Dosen hadits saya pernah ditanya di kelas terkait kriteria shahabat. Kalau syarat jadi shahabat itu harus pernah ketemu Nabi SAW, lalu bagaimana dengan orang yang didatangi Nabi SAW dalam mimpinya?
Apakah statusnya jadi selevel dengan shahabat nabi juga?
Sebab, bukankah syetan itu tidak akan mampu menyerupakan diri seperti Nabi SAW. Jadi bisa dikatakan bahwa yang datang itu pasti 100% Nabi SAW.
Dosen kami saat itu menjawab : Bahwa kalau orang yang semasa hidupnya memang pernah ketemu langsung dengan Nabi SAW, lalu mengaku ketemu lagi dengan Nabi SAW dalam mimpi, insyaallah dipastikan benar.
Sedangkan orang yang sama sekali belum pernah ketemu Nabi SAW sebelumnya, kalau dia mengaku didatangi Nabi SAW dalam mimpi, ini jadi masalah dan tanda tanya besar.
Bagaimana caranya dia memastikan bahwa yang datang dalam mimpi itu memang Nabi SAW, padahal seumur hidup dia belum pernah ketemu Nabi SAW? Bukankah dia tidak kenal Nabi SAW?
Terus mau membandingkannya dengan apa?
Kan Nabi SAW tidak boleh dilukis, juga belum ada foto atau video.
Pak dosen melanjutkan bahwa beliau seumur hidup belum pernah ketemu langsung dengan Bung Karno, presiden RI pertama.
Tapi ketika nonton film tentang Bung Karno, beliau bisa membandingkan bahwa pemeran film itu mirip dengan aslinya.
Kok bisa? Kan nggak kenal dengan sosok aslinya?
Ya kan foto Bung Karno itu ada dimana-mana. Film dokumenternya pun banyak di internet. Jadi membandingkan pemeran di film dan sosok tokoh aslinya itu amat sangat mudah.
Lain halnya dengan sosok Nabi SAW. Bagaimana cara kita membandingkan sosok yang muncul dalam mimpi kita, dengan sosok Nabi SAW yang asli?
Kan kita nggak pernah ketemu langsung, foto dan video pun juga tidak ada. Lukisan pun haram.
Saat itu kami pun sekelas terdiam lama. Dalam hati kami berpikir, iya juga sih ya. Logis loh itu dan masuk akal.
Makanya orang yang mengaku bertemu Nabi SAW hanya lewat mimpi, tidak bisa disejajarkan dengan para shahabat Nabi SAW.

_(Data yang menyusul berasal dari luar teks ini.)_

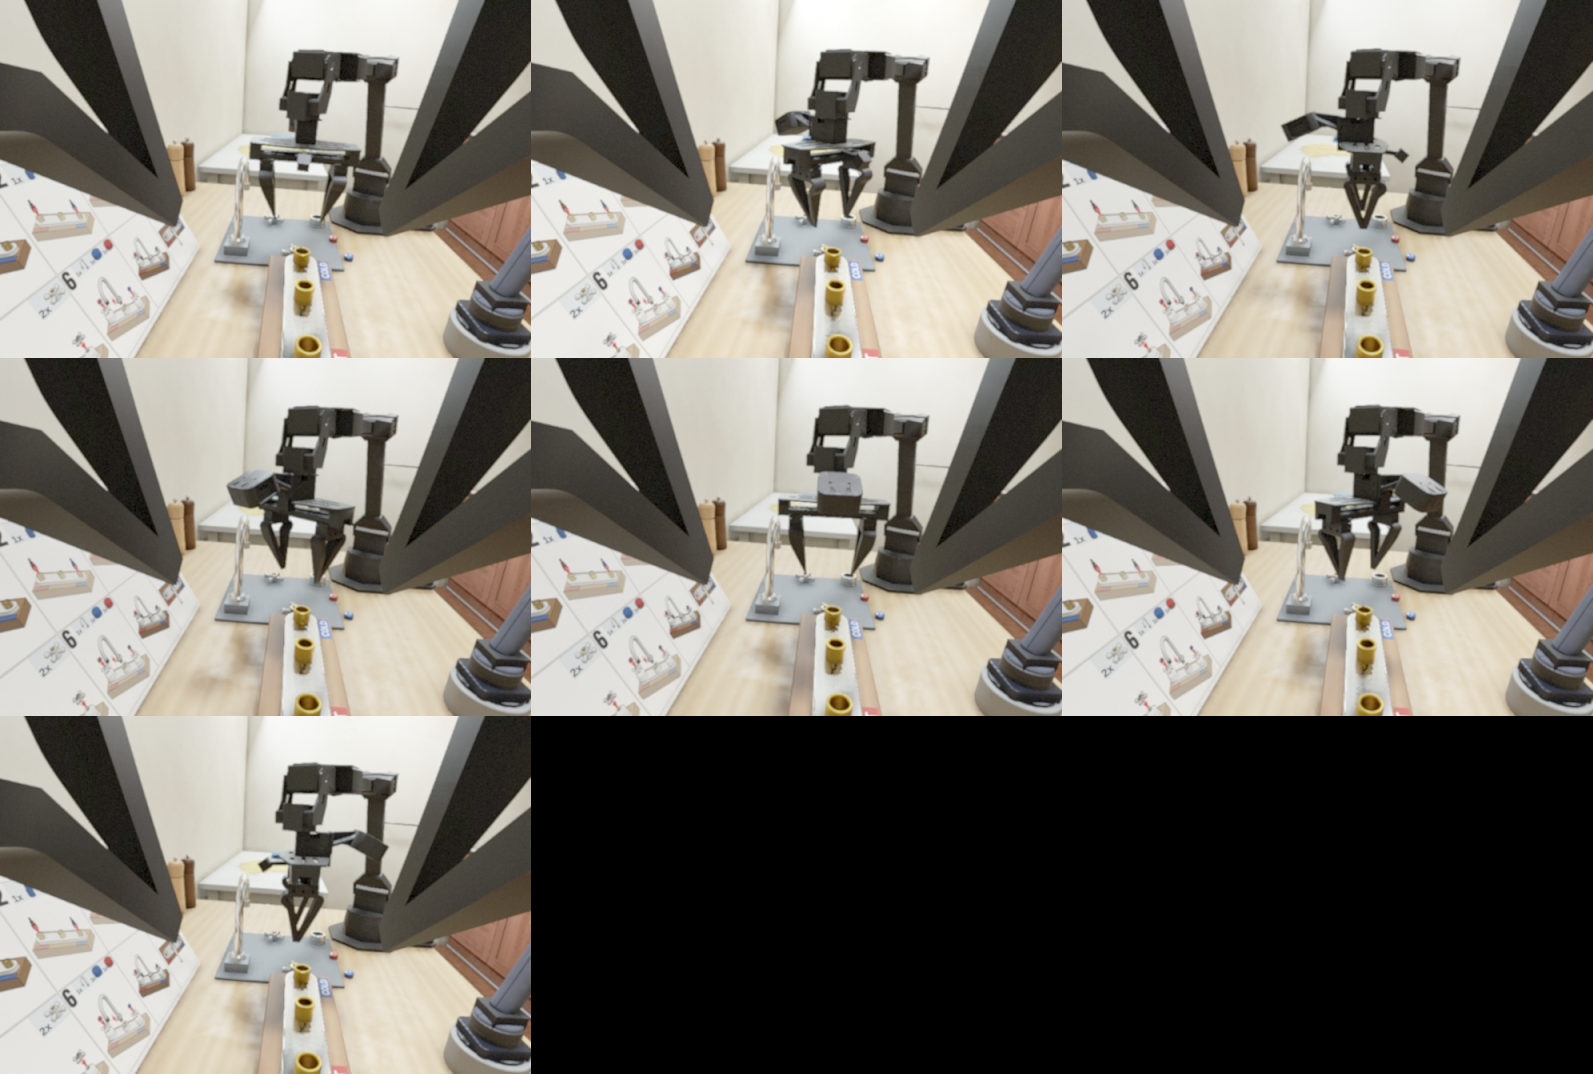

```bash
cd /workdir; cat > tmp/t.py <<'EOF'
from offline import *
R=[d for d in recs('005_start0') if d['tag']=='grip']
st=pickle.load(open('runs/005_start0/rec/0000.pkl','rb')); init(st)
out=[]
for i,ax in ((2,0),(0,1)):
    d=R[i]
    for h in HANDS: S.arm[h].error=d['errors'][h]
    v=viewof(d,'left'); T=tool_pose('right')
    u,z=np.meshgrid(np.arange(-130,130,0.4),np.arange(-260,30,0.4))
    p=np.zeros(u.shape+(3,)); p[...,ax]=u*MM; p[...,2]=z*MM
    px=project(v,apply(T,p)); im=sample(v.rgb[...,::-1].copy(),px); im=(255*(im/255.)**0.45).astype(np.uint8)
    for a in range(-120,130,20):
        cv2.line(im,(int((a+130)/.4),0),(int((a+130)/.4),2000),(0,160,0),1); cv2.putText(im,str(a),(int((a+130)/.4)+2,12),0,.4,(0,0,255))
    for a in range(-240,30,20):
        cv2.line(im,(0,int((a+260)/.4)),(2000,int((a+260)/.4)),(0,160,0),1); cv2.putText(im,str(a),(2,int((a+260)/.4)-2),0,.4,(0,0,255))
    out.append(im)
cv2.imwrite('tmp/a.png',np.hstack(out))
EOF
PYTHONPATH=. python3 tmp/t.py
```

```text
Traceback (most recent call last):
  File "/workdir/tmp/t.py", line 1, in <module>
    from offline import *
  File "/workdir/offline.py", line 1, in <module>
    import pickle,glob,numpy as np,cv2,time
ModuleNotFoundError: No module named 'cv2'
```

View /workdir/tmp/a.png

Syarat untuk jadi shahabat Nabi adalah harus betul-betul ketemu Nabi SAW secara fisik, bukan hanya mimpi, bukan sekedar bayangan, bukan hanya dengar suara, apalagi hanya hologram.
Bukan banget!!!
Tapi bagaimana dengan banyak ulama yang sering cerita pernah ketemu Nabi SAW dalam mimpi?
Terserah saja, boleh percaya boleh tidak.
Tapi kalau bicara periwayatan hadits, maka metode periwayatan lewat mimpi itu tidak bisa diterima secara disiplin ilmu hadits
Maka bila ada seorang perawi mengaku bertemu dengan perawi di atasnya, tapi bertemunya cuma dalam mimpi, riwayatnya gugur dengan sendirinya.
Apalagi tabi'in misalnya, kok ngaku ketemu Nabi SAW tapi hanya dalam mimpi, maka haditsnya dianggap tidak tersambung kepada Nabi SAW.
Nah bayangkan kalau kita yang terpisah jarak 14 abad dengan Nabi SAW, terus kok ngaku ketemu Nabi SAW dalam mimpi.
Lantas tiba-tiba mengaku-ngaku bisa meriwayatkan hadits Nabi SAW secara langsung tanpa jalur sanad yang baku, jelas haditsnya bukan hanya dhaif tapi masuk hadits palsu, terputus, hasil ngarang, dan tidak terpakai.